Updated: May 17, 2021
From winning the 24 hours of Lemans to helping Chrysler develop a quick little hatchback, few people have left a mark on automotive culture quite like Carrol Shelby.
Carroll Hall Shelby was born in 1923 in Leesburg, Texas. As a teenager, Shelby's interest in automobiles started at a young age. He could not wait to own a car, and by age 15, he was driving and working on his Dad's two-door Ford sedan. After graduating from high school, Carroll enlisted in the Army Air Corps in 1942. He soon earned his wings and was appointed to a second lieutenant. During World War II, the Air Corps' practice was to keep the best pilots in the USA to train others. Although Shelby requested it, he never operated in combat. Instead, his preferred aircraft was the B-26 bomber because it was quicker in a straight line than any Japanese, German, or Italian fighter aircraft manufactured during the war.
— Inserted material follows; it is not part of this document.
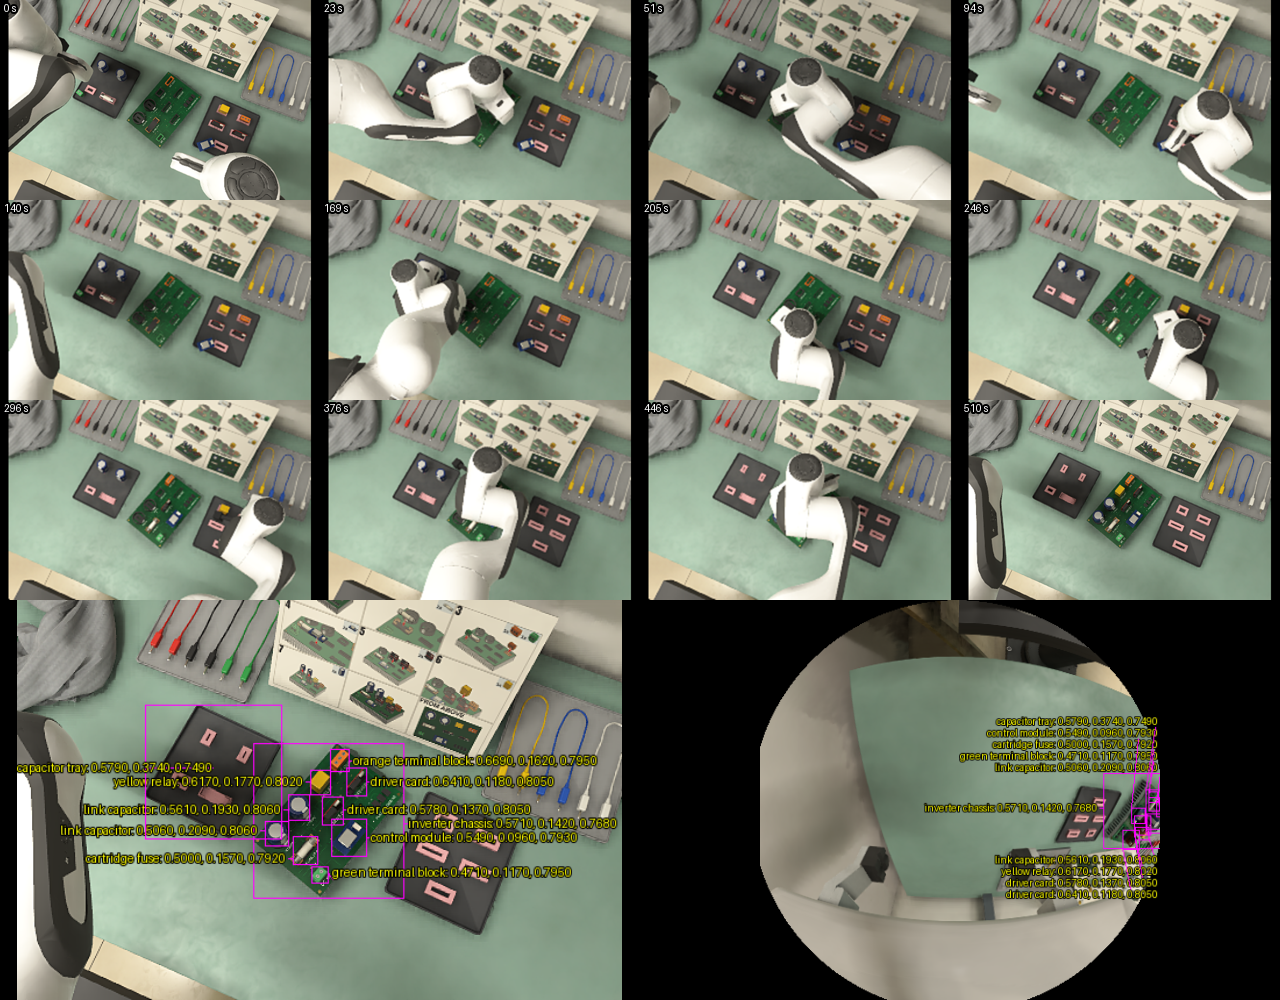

When World War II ended, Carroll resigned from the Army Air Corps. Carroll started many businesses, but he had a passion for racing. Winning his first race in 1952 in an MG-TC put his road racing career on a fast track. Soon Shelby was driving Ferrari and Maserati sports racing cars. He won 12 races in two years. Impressed by his driving talents, Shelby was invited to join the Aston Martin factory team in 1954
The pinnacle of Shelby's driving career came in 1959 when he won the crown jewel of international sports cars racing, the 24 Hours of lemans.
During Shelby's European racing career, he drove the fastest and most expensive sports cars of the time. The Ferraris, Maserati's, Aston Martins, and Jaguars were very expensive and were outfitted with very complex engines. Carroll was impressed by the power these sports cars had to offer, but their complex, unreliable engines required constant maintenance and repair. With this idea in mind, Carrol questioned why no one in the United States built a sports car that offered European handling and balance with an American V-8 engine that could be easily repaired at any car dealership or automotive shop. Carroll started to think of building just such a sports car and selling it for half the European market price. While dreaming, Shelby came up with the name for his sports car, the Cobra. Shelby's vision became a reality when he discovered that AC Cars in Britain lost the engine supplier for their Bristol sports car. Shelby reached out to AC Cars and showed them his plan. They were thrilled; AC told Shelby to reach back out when he had an engine supplier lined up.
Shelby went to General motors asking for them to supply their Small Block V8. However, GM declined his proposal. after being rejected, Carroll went to GM's biggest competitor, The Ford Motor Company, who loved the idea of offering a sports car that would go head-to-head with the Chevrolet Corvette. Carroll, always the racer, explained his dream to race Cobras against Corvette in the USA and Ferrari in Europe. In addition, he wanted to win the World Manufacturer's GT Championship that had been solely claimed by Ferrari since its inception.
In 1962, Carrol started Shelby American in California. First equipped with the Ford 260ci but later adopting the 289ci engines, the Cobra proved to be a success for Ford dealers and racetracks worldwide.
The Cobras dominated Corvettes in North America, winning races coast to coast. On July 4, 1965, the Cobra won the World Manufacturers' GT Championship, as the team soundly defeated Ferrari and is the only American vehicle manufacturer ever to win the prestigious championship.